As noted under step 1, to address ethical concerns with moving patients off an approved, albeit expensive drug, under IVPE trials, it is important that generic repurposing candidates are chosen which are the most likely to achieve superior clinical outcomes. This can be achieved by conducting literature reviews in consultation with medical experts but also leveraging retrospective analysis and RCT emulation of real-world data including electronic medical records. 28 Stratification of patients according to biomarkers can also predict better outcomes for the repurposed generic compared to expensive standard of care. Notably, informed consent should also be freely given without undue pressure on patients, such as payors refusing to reimburse an expensive patented drug unless a patient enrolls in an IVPE trial. Arguably, however, there is a greater ethical concern with not implementing IVPE trials, namely, that payors and patients will not be able to afford treatments at all. If pharmaceutical companies pursued a low-cost high-volume strategy, this could also maximize the number of patients that benefit while still allowing for relatively high profits.

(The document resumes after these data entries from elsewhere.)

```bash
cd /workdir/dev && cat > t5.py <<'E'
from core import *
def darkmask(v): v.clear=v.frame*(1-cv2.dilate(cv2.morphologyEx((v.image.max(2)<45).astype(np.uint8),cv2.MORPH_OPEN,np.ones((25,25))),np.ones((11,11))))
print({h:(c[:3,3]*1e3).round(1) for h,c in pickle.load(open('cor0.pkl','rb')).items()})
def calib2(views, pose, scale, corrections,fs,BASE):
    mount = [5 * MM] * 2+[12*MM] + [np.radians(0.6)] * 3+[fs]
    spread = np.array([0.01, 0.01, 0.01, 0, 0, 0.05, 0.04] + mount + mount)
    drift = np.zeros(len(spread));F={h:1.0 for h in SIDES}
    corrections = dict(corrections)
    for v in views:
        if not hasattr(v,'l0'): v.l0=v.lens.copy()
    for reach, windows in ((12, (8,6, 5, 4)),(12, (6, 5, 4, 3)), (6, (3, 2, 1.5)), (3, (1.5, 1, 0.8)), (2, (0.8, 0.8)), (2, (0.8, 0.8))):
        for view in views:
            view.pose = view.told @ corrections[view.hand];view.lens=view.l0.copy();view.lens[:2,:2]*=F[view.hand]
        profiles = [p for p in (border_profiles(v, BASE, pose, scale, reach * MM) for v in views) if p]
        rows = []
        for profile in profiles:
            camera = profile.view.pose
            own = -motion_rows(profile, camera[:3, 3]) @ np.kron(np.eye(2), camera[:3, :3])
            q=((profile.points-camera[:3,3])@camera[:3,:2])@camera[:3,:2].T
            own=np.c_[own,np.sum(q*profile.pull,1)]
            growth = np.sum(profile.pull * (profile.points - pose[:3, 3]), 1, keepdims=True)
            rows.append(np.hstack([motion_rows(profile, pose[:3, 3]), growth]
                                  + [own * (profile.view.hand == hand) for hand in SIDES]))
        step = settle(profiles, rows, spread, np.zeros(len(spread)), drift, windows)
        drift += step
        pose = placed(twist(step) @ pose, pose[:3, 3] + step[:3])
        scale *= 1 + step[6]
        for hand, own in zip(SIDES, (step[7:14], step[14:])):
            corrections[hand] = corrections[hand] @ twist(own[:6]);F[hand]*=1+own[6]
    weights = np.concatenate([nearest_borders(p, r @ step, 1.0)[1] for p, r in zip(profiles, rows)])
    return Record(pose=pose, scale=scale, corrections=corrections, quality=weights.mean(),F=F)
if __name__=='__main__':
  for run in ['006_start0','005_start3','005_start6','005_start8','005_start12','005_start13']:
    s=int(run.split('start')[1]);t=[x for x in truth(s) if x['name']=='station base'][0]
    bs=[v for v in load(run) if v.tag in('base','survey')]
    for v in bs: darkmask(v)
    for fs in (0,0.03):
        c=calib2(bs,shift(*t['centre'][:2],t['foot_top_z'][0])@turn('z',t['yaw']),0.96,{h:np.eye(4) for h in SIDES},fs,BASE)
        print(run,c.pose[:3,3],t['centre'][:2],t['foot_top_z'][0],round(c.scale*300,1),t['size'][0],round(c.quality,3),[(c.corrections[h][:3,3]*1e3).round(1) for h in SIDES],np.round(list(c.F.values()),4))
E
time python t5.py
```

There may also be various other commercial, political, and legal barriers to the implementation of IVPE trials. In particular, co-ordination between multiple parties will be needed, including ethics committees, hospitals, researchers, and the various entities responsible for pharmaceutical reimbursement. This could be facilitated by a contract research organization paid by the sponsor, which is normally responsible for such project management, including co-ordination of the clinical trial in compliance with applicable regulation, and obtaining the necessary consents from patients and regulatory bodies. Political barriers and legal barriers may also exist where payors are not permitted to fund clinical trials, because taxpayer funds cannot be put “at risk” of failed clinical trials under applicable law. However, it is arguable that IVPE trials do not result in any financial risk, because the cost-savings they generate exceed the cost of the trial. It may be that the main political and legal barriers are likely due to the leverage of pharmaceutical companies on payors under confidential rebate agreements which provide discounts for minimum sales of expensive patented drugs or other commercial agreements. Overcoming such barriers would require grassroots support as well as political will.
CONCLUSION
The IVPE + AMC mechanism described in this review can fund the development of any protocol or therapy, not just repurposing generic drugs, including non-pharmaceutical interventions, open-source drugs, nutraceuticals, plant medicines, lifestyle interventions, or even patented new drugs, subject to contractually binding commitments of affordable access. If the low-cost intervention can substitute or reduce reliance on the more expensive intervention, and the cost difference is more than the cost of running the trial, this effectively provides unlimited funding. There are many medically de-risked IVPE examples and many more are waiting to be discovered in the medical records or literature. In the author’s view, the main barriers to adoption of this new financial model by payors would be (i) opening a dialogue between sponsors of generic drug repurposing research and payors so the latter can agree to transfer cost-savings to fund IVPE trials; (ii) appropriately managing any medical risk during ethics approval and informed consent processes; and (iii) overcoming any commercial, legal, or political barriers to reimbursement.